Voyage significatif du pape, dimanche prochain, à la ville natale du saint

ROME, Mercredi 2 septembre 2009 (ZENIT.org) – Robert Moynihan, fondateur et rédacteur en chef du mensuel « Inside the Vatican » www.insidethevatican.com, [email protected]) présente dans cet article écrit pour ZENIT, les clés du voyage de Benoît XVI à Viterbe, où est né le conclave, et Bagnoreggio, lieu de naissance de l’un des plus grands maîtres de Joseph Ratzinger, saint Bonaventure, le 6 septembre prochain.

* * *

Parfois, dans un voyage papal, il y a quelque chose de plus que ce que l’on perçoit à première vue. Et c’est le cas du prochain voyage de Benoît XVI à la petite ville italienne de Bagnoreggio, terre natale de saint Bonaventure.
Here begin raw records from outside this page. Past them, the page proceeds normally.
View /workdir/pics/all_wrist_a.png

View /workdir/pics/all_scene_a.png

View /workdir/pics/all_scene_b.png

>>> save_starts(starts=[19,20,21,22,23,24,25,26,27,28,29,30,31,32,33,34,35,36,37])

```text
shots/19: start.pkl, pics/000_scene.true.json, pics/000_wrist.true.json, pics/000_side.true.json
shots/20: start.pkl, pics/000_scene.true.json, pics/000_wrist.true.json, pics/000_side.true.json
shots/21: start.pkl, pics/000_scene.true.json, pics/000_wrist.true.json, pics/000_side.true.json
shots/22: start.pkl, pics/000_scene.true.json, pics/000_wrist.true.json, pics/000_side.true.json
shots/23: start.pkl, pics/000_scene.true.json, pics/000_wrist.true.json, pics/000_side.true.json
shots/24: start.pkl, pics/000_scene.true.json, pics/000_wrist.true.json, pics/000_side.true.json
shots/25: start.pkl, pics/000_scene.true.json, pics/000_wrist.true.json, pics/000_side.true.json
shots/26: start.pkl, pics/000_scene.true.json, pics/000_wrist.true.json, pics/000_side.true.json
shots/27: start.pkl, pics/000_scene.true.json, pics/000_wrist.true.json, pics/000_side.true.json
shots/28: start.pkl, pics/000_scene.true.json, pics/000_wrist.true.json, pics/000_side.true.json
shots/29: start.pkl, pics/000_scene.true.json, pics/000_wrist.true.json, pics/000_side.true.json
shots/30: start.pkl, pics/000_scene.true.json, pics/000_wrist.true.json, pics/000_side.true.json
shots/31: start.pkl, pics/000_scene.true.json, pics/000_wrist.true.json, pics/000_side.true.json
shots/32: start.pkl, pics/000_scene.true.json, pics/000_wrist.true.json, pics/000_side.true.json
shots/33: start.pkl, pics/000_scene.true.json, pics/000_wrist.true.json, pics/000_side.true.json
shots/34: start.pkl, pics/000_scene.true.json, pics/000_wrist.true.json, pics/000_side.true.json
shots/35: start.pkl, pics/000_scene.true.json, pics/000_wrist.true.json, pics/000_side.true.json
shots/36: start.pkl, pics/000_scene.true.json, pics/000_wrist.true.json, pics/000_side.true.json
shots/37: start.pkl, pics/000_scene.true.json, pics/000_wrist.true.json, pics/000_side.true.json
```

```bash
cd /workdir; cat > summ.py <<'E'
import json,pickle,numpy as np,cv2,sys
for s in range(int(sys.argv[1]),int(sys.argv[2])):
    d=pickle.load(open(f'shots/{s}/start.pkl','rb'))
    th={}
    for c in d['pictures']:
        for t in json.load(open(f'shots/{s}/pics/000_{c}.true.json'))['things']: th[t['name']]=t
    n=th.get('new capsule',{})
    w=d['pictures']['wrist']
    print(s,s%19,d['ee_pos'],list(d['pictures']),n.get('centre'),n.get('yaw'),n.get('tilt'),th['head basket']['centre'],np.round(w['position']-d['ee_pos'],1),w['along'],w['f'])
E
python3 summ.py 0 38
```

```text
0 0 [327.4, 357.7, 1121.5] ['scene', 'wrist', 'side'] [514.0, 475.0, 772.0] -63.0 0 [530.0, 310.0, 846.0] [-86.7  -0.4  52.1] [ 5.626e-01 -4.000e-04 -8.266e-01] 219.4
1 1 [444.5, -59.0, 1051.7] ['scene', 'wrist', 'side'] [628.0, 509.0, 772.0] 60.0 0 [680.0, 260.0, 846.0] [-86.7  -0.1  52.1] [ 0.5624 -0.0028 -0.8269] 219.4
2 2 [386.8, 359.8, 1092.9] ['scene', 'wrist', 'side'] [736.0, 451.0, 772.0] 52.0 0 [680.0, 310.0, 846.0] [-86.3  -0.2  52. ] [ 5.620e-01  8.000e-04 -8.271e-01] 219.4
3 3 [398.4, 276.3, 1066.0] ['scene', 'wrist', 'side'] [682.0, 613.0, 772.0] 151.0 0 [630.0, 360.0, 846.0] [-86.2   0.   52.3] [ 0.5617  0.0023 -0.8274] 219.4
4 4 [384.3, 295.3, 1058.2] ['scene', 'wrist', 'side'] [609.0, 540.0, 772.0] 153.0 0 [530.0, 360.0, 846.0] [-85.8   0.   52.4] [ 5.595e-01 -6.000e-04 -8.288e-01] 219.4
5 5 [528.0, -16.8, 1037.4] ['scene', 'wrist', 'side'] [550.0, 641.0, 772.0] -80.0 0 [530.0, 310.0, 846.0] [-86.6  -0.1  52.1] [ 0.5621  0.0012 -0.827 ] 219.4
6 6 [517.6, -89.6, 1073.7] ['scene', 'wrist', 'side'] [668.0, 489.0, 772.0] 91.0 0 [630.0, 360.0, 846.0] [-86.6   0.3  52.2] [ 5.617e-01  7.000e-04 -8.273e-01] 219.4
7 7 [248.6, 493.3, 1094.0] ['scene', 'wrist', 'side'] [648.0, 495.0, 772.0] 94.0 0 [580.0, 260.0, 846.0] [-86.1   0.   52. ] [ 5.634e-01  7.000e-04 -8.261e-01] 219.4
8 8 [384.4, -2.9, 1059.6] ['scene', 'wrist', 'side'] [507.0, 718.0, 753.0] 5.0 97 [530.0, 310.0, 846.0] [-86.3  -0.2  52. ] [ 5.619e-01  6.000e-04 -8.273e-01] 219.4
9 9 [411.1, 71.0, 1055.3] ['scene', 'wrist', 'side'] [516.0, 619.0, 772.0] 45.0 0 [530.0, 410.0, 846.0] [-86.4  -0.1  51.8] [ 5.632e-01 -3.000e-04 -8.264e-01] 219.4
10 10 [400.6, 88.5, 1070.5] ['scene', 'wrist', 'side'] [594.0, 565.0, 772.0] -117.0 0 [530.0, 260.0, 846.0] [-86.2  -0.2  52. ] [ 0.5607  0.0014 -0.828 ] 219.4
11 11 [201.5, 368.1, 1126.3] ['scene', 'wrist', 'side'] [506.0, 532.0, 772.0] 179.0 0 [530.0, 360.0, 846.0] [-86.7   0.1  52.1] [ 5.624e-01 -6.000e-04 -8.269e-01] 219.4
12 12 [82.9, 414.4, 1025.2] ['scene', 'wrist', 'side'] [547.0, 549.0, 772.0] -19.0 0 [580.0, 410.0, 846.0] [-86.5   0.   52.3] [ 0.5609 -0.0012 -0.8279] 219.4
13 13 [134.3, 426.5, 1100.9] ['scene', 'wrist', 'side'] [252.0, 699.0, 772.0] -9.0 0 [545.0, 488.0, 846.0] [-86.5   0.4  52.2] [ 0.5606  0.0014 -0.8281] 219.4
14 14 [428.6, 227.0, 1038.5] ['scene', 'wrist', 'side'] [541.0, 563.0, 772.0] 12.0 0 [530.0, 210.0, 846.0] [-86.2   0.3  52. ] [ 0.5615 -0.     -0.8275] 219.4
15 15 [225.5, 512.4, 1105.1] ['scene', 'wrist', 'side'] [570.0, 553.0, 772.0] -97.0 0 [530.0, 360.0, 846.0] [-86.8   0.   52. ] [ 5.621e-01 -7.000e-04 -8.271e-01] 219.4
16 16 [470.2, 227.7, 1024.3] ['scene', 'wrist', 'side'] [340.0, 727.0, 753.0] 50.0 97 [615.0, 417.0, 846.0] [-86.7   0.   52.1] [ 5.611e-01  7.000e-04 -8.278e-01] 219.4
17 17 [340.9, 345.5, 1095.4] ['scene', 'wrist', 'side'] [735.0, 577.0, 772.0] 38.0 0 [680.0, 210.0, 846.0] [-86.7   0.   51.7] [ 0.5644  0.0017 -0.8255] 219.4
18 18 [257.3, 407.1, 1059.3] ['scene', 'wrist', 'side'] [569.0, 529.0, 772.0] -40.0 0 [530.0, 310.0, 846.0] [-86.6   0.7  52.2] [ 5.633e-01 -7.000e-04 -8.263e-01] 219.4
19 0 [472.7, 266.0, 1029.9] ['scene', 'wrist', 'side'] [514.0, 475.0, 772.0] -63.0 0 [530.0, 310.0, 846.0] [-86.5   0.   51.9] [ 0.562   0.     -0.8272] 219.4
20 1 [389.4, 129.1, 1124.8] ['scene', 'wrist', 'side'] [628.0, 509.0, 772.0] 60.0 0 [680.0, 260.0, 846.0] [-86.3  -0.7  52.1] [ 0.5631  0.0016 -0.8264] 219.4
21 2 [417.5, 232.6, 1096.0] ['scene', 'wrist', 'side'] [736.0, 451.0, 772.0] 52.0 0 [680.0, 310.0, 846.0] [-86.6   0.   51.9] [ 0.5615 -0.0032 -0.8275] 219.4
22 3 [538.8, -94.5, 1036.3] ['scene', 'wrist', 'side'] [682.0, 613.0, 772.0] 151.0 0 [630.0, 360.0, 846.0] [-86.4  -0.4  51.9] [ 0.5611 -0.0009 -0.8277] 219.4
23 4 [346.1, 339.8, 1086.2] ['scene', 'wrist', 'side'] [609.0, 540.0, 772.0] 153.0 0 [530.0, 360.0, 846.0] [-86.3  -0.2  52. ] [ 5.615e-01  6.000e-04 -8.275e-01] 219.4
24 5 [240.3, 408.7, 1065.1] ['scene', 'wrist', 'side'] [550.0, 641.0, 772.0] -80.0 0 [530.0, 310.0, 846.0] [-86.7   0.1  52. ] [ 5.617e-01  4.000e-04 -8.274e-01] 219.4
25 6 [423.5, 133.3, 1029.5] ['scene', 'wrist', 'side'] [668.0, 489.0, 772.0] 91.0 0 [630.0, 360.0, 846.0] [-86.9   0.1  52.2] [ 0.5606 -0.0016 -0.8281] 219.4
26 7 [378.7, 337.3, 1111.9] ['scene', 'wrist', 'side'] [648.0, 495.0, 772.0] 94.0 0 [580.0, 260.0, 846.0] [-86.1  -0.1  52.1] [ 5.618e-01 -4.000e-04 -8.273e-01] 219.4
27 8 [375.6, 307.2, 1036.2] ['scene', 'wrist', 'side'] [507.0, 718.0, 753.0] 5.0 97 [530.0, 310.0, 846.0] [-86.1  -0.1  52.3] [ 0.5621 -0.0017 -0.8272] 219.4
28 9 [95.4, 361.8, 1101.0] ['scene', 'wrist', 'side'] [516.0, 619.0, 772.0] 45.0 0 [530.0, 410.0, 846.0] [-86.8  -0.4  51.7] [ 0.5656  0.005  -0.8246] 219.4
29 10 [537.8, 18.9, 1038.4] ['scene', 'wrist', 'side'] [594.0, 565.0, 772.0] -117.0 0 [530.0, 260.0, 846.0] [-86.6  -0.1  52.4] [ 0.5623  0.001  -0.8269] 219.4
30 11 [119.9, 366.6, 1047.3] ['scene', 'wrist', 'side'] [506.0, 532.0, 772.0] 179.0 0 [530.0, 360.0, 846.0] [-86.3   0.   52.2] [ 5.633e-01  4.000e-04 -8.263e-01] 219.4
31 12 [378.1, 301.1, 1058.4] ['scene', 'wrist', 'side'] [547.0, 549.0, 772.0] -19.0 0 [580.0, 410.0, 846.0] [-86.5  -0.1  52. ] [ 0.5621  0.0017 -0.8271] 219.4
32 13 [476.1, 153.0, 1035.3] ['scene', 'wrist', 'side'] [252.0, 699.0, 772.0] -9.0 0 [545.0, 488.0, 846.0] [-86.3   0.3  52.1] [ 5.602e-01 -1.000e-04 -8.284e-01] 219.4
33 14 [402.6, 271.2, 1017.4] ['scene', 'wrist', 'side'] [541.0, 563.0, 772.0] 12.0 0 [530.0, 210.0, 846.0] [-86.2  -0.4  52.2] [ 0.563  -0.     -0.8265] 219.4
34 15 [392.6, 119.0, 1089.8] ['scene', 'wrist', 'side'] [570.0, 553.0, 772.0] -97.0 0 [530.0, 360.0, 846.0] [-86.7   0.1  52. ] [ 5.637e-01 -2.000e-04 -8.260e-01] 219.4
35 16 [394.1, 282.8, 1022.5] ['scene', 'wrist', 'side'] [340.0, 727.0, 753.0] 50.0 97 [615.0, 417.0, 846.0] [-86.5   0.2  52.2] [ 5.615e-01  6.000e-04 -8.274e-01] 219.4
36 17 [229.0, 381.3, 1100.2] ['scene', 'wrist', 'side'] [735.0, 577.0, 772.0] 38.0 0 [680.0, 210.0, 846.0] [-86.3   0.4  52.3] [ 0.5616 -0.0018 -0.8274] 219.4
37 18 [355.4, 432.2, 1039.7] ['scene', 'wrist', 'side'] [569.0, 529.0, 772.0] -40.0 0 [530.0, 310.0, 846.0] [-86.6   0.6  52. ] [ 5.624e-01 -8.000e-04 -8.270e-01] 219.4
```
Le 6 septembre, le pape quittera Rome pour visiter Bagnoreggio et Viterbe.

Viterbe, à environ 85 kilomètres au nord de Rome, à une heure de voiture, est connu comme le lieu où est né le conclave.

Jusqu’en 1271, l’assemblée des cardinaux réunis pour l’élection du pape ne s’appelait pas alors « conclave » (du latin « cum clave », à clef) – une réunion à huit clos dans un lieu fermé « à clé. »

A la mort du pape Clément IV en 1268, les cardinaux réunis à Viterbe restèrent trois ans sans élire personne. Pour finir, les autorités de la ville les enfermèrent tous dans une salle de réunion, en les réduisant au pain et à l’eau. Le pape Grégoire X fut rapidement élu. Il décréta que les élections papales auraient lieu en conclave.

Benoît XVI rejoindra Viterbe en hélicoptère depuis la résidence d’été des papes à Castel Gandolfo, au sud de Rome. Mais, sur le chemin du retour, il s’arrêtera à Bagnoreggio.

Pourquoi s’arrêter dans une aussi petite ville, apparemment sans grand intérêt ?

Parce que c’est là que naquit saint Bonaventure en 1217.

Pourtant, le pape ne s’arrête pas dans les lieux de naissance de tous les saints importants. Il n’en aurait pas le temps. Alors, pourquoi se réserve-t-il un temps pour s’arrêter dans la ville natale de Bonaventure ?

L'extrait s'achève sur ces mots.